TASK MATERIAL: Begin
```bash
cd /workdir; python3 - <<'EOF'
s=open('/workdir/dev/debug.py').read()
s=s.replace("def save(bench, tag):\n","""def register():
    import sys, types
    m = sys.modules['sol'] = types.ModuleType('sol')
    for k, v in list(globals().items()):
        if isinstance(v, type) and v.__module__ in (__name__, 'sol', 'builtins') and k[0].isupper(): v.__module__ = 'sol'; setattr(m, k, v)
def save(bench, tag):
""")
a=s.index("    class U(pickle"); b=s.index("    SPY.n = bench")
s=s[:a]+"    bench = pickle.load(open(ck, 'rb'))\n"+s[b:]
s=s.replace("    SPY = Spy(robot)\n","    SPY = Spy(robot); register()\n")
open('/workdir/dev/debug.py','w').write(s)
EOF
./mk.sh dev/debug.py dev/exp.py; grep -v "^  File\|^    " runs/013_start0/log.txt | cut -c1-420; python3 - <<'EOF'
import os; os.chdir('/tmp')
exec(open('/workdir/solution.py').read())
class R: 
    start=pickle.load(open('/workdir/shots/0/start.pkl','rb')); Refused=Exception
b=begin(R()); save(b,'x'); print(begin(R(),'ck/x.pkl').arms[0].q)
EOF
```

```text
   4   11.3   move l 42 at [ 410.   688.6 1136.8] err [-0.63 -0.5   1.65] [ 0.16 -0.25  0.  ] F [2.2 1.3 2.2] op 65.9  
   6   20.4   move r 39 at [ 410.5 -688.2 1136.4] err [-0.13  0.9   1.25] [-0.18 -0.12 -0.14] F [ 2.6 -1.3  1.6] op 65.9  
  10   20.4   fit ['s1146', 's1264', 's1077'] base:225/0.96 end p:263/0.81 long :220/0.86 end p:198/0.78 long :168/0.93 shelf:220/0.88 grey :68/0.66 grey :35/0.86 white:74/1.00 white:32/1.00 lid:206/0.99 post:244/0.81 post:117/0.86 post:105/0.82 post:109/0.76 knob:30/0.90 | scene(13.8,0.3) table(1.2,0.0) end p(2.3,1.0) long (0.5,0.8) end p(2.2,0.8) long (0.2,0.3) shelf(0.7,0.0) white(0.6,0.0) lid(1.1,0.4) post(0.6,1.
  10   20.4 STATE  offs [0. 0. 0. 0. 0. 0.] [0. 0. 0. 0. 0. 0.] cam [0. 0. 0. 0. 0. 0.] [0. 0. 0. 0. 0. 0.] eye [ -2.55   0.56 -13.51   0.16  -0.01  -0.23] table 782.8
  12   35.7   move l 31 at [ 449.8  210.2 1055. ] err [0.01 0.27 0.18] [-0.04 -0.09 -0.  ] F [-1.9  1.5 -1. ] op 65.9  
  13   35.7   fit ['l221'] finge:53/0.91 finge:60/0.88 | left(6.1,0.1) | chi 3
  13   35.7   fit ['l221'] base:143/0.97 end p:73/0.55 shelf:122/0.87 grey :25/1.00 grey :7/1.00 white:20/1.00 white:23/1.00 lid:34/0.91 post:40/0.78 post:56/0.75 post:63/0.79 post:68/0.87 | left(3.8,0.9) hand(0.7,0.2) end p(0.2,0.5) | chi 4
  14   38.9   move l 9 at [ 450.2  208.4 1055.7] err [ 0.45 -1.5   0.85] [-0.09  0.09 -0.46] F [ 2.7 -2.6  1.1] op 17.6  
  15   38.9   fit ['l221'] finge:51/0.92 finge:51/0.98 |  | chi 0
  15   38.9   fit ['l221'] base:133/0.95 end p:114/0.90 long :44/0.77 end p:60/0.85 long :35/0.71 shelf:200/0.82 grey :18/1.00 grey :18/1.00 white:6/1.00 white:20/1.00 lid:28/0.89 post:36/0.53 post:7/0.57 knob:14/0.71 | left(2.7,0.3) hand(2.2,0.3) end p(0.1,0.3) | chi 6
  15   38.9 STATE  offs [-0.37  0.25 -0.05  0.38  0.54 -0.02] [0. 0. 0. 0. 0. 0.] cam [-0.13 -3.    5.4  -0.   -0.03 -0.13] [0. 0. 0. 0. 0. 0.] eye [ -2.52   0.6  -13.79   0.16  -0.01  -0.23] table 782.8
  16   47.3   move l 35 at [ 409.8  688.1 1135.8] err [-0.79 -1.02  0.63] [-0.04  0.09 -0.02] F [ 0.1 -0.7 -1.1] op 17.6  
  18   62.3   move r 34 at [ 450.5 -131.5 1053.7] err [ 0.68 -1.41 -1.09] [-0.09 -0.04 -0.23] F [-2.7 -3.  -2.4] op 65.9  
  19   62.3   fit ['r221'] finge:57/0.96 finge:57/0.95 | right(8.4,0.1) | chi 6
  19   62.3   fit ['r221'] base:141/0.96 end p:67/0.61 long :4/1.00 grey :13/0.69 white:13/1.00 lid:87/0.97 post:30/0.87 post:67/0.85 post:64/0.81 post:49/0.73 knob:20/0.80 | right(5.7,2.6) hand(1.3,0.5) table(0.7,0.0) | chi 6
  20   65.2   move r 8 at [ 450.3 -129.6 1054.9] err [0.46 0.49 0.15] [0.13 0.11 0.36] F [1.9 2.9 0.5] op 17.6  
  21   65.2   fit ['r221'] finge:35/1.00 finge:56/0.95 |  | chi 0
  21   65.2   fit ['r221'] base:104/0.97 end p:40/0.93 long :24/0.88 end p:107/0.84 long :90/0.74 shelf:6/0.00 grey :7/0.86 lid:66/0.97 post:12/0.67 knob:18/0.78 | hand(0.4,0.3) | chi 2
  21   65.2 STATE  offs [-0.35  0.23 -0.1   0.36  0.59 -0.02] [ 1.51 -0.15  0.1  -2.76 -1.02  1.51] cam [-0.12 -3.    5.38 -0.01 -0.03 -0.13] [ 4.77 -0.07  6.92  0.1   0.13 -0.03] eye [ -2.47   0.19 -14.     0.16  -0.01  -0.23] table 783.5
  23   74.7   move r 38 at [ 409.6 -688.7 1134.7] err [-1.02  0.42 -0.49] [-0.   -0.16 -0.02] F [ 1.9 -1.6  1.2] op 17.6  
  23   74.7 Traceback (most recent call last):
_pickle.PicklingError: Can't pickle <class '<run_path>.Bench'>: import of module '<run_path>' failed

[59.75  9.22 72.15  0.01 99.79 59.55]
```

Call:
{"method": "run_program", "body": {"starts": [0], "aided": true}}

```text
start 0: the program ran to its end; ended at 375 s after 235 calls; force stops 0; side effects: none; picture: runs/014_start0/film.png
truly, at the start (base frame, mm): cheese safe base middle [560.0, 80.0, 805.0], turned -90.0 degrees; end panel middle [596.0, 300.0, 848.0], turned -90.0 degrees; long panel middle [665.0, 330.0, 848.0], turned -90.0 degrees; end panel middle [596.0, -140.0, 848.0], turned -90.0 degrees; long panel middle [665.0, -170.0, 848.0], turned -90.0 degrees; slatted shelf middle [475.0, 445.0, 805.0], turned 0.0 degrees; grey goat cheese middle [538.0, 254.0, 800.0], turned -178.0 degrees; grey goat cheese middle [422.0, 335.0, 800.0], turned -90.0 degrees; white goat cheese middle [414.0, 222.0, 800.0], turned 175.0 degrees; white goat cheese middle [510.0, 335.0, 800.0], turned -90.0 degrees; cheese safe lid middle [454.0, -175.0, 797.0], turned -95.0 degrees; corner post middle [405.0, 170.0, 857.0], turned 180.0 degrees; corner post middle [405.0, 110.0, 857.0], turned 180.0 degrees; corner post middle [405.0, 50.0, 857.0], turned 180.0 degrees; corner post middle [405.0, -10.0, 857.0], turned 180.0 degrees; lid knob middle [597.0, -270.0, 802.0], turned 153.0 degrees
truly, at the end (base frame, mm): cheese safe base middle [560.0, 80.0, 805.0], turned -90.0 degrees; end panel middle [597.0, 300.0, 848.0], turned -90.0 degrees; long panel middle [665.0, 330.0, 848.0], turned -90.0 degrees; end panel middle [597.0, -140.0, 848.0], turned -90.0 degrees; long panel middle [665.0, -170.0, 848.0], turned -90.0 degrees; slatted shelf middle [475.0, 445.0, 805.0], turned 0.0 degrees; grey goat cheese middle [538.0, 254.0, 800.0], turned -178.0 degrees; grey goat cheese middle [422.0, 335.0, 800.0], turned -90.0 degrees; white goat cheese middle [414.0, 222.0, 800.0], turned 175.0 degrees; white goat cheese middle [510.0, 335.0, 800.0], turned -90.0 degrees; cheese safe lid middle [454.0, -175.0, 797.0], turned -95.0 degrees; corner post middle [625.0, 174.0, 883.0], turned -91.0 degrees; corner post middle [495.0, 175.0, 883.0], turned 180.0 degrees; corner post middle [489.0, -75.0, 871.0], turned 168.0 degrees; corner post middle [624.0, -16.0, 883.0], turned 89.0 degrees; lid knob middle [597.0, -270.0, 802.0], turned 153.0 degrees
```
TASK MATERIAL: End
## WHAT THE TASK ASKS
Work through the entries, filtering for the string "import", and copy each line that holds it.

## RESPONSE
    import sys, types
import os; os.chdir('/tmp')
_pickle.PicklingError: Can't pickle <class '<run_path>.Bench'>: import of module '<run_path>' failed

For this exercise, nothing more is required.